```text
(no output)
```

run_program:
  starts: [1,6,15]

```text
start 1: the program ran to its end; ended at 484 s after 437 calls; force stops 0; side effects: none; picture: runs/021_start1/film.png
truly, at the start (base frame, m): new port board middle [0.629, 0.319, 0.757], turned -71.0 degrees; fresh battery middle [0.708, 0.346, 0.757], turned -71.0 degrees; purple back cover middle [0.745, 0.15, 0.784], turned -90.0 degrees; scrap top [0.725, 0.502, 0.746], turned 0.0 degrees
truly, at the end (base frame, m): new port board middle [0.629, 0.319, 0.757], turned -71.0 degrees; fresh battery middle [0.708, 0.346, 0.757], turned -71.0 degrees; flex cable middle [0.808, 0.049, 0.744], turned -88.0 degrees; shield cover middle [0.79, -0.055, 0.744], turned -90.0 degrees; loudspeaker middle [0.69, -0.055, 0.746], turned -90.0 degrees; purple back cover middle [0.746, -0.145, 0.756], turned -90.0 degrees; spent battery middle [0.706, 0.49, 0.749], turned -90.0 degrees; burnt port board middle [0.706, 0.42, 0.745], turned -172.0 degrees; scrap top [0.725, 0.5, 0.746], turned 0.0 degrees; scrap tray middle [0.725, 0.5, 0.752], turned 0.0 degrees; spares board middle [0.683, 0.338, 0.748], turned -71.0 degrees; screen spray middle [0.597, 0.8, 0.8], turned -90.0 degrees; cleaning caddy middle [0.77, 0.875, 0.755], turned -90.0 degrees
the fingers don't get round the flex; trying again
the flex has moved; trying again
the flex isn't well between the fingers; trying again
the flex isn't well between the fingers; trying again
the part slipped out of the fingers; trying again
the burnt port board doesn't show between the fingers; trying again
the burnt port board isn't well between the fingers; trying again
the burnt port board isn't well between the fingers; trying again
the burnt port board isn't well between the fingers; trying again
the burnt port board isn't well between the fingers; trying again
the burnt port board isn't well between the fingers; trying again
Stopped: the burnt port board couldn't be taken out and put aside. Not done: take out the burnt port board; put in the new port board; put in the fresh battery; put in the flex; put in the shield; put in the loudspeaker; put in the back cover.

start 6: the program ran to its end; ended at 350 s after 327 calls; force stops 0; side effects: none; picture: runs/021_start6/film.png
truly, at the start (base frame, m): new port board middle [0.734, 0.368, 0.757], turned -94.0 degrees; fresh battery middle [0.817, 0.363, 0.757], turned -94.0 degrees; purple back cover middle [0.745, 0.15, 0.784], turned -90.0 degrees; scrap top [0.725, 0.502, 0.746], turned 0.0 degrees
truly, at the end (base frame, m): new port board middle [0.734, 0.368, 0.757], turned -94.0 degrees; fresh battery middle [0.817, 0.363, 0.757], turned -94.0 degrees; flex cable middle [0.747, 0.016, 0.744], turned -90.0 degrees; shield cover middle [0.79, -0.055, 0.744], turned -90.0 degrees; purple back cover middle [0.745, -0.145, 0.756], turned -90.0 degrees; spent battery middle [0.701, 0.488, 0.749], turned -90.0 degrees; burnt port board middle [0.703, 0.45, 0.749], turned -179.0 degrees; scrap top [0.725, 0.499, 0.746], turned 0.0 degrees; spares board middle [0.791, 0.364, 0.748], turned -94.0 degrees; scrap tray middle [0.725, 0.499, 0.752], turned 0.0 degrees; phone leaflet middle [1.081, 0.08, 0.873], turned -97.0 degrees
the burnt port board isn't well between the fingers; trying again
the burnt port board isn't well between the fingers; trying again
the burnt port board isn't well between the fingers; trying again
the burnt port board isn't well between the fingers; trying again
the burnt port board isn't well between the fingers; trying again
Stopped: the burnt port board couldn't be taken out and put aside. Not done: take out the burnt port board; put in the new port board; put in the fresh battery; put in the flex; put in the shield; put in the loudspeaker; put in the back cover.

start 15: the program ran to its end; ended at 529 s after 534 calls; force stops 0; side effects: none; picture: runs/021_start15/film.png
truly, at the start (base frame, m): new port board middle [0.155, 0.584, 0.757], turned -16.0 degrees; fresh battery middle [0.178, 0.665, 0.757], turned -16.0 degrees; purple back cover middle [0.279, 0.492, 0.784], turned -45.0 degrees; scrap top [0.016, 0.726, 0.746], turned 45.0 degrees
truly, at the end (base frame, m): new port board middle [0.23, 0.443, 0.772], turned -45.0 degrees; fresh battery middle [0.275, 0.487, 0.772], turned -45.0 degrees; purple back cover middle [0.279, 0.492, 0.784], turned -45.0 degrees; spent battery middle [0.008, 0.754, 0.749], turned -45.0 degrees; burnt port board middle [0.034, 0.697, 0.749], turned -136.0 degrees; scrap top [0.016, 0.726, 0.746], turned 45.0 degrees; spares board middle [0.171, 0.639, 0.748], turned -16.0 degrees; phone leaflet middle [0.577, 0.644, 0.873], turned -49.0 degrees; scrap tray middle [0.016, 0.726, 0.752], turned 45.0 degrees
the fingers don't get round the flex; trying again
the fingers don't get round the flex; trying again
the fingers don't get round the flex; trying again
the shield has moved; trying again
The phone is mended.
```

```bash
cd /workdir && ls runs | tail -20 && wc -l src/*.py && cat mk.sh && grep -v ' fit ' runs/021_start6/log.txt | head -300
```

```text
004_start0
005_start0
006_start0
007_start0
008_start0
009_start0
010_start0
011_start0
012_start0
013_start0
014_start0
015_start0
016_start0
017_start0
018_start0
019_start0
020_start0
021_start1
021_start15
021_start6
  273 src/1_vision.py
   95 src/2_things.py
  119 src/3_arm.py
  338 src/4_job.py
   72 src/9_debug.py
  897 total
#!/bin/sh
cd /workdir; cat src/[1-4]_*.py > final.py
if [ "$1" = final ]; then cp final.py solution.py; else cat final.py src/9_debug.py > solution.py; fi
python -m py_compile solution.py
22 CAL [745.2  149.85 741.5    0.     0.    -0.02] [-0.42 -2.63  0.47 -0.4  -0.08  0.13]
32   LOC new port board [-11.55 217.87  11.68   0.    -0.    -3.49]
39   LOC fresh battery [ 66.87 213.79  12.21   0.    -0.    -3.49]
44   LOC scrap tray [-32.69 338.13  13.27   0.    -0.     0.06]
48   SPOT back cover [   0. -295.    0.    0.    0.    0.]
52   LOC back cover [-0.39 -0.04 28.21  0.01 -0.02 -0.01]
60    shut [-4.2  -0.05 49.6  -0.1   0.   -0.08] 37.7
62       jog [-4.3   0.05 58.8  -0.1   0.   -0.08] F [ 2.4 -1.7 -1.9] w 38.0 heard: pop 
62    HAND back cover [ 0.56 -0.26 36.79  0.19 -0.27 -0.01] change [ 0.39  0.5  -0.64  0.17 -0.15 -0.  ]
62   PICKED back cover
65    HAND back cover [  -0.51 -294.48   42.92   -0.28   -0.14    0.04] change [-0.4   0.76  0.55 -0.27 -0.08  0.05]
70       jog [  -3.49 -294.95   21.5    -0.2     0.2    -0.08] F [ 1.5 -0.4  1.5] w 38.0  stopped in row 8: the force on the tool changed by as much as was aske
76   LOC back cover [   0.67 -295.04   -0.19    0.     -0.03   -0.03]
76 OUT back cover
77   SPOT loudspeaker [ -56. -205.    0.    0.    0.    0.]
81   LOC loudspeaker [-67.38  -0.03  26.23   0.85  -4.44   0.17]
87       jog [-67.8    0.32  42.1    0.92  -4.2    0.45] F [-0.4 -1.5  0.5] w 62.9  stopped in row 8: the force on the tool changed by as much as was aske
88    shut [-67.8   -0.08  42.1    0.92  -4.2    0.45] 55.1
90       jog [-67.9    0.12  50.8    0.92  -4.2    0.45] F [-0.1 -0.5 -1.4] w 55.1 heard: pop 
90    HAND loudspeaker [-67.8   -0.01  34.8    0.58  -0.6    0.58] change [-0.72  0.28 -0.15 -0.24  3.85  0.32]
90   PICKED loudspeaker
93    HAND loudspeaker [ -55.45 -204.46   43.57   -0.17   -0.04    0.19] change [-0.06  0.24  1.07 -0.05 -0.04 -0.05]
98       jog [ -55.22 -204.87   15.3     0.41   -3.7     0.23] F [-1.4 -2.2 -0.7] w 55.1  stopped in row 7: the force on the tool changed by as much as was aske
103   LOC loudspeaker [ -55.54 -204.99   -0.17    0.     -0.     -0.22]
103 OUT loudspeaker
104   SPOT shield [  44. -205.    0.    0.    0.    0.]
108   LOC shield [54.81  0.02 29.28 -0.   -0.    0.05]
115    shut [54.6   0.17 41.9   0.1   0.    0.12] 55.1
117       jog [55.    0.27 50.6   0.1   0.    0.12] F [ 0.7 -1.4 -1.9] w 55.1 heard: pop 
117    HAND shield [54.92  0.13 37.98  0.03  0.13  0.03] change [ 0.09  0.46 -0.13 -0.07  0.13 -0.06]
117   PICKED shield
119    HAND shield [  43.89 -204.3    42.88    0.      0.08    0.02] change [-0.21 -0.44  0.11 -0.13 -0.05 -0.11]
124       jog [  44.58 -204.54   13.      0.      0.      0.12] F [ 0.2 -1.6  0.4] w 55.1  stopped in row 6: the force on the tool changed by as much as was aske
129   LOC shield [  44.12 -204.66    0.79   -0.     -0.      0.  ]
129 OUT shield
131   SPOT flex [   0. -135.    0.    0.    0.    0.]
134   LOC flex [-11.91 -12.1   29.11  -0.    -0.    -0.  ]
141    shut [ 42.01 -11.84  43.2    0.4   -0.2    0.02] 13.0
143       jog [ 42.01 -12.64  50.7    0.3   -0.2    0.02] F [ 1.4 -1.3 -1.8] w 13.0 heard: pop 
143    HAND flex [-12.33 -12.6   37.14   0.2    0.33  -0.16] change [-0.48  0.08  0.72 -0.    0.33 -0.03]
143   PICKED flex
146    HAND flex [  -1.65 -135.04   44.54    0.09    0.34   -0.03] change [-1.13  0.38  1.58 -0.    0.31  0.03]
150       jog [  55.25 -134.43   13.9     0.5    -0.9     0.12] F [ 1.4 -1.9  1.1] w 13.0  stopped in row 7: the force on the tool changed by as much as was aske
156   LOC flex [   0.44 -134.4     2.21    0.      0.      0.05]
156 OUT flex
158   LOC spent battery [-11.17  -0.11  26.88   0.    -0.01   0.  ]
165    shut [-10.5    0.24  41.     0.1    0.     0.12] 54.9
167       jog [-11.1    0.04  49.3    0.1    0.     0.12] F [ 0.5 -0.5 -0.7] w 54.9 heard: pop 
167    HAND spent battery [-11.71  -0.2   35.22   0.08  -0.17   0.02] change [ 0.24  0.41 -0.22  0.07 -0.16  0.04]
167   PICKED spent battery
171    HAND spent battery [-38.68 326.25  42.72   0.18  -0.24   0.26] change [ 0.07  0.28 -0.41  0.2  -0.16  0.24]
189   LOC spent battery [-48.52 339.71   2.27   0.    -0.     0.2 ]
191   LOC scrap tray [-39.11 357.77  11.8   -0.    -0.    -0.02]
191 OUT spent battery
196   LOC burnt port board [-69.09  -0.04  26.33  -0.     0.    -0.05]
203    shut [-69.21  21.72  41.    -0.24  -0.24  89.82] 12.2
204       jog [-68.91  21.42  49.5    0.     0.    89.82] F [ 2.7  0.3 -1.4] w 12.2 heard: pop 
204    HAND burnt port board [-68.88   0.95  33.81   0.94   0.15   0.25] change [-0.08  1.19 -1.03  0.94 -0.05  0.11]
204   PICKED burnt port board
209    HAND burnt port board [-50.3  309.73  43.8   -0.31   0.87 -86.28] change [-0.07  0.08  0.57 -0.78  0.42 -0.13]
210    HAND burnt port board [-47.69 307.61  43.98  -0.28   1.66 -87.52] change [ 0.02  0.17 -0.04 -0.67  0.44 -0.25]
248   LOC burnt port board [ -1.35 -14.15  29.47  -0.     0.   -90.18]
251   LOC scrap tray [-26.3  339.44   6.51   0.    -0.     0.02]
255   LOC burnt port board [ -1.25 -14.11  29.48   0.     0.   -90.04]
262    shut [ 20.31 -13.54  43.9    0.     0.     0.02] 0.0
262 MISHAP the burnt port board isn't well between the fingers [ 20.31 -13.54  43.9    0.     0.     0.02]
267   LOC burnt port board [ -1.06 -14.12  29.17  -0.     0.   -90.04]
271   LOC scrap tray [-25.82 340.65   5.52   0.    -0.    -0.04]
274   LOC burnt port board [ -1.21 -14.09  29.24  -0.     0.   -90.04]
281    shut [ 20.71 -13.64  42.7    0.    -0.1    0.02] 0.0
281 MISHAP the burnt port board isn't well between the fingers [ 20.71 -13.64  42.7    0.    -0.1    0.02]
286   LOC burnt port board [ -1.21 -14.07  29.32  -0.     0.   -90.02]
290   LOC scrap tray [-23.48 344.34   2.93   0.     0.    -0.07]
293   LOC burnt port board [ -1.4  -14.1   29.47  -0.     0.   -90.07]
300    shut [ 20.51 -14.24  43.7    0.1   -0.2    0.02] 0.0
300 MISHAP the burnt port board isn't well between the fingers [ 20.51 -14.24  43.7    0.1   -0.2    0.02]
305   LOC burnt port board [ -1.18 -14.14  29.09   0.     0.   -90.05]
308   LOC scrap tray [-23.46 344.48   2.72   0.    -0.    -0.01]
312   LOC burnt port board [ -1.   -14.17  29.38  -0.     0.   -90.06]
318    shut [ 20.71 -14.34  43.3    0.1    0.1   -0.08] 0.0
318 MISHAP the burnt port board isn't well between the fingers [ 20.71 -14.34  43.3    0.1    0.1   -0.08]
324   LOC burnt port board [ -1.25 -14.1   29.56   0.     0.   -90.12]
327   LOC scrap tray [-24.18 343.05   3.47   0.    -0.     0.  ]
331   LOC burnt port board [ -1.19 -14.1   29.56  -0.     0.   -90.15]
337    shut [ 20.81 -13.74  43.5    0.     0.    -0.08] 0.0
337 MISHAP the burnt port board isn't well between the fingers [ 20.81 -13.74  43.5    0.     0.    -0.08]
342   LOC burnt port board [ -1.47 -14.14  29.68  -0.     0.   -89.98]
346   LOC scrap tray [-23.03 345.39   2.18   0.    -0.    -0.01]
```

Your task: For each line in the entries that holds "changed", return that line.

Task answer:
70       jog [  -3.49 -294.95   21.5    -0.2     0.2    -0.08] F [ 1.5 -0.4  1.5] w 38.0  stopped in row 8: the force on the tool changed by as much as was aske
87       jog [-67.8    0.32  42.1    0.92  -4.2    0.45] F [-0.4 -1.5  0.5] w 62.9  stopped in row 8: the force on the tool changed by as much as was aske
98       jog [ -55.22 -204.87   15.3     0.41   -3.7     0.23] F [-1.4 -2.2 -0.7] w 55.1  stopped in row 7: the force on the tool changed by as much as was aske
124       jog [  44.58 -204.54   13.      0.      0.      0.12] F [ 0.2 -1.6  0.4] w 55.1  stopped in row 6: the force on the tool changed by as much as was aske
150       jog [  55.25 -134.43   13.9     0.5    -0.9     0.12] F [ 1.4 -1.9  1.1] w 13.0  stopped in row 7: the force on the tool changed by as much as was aske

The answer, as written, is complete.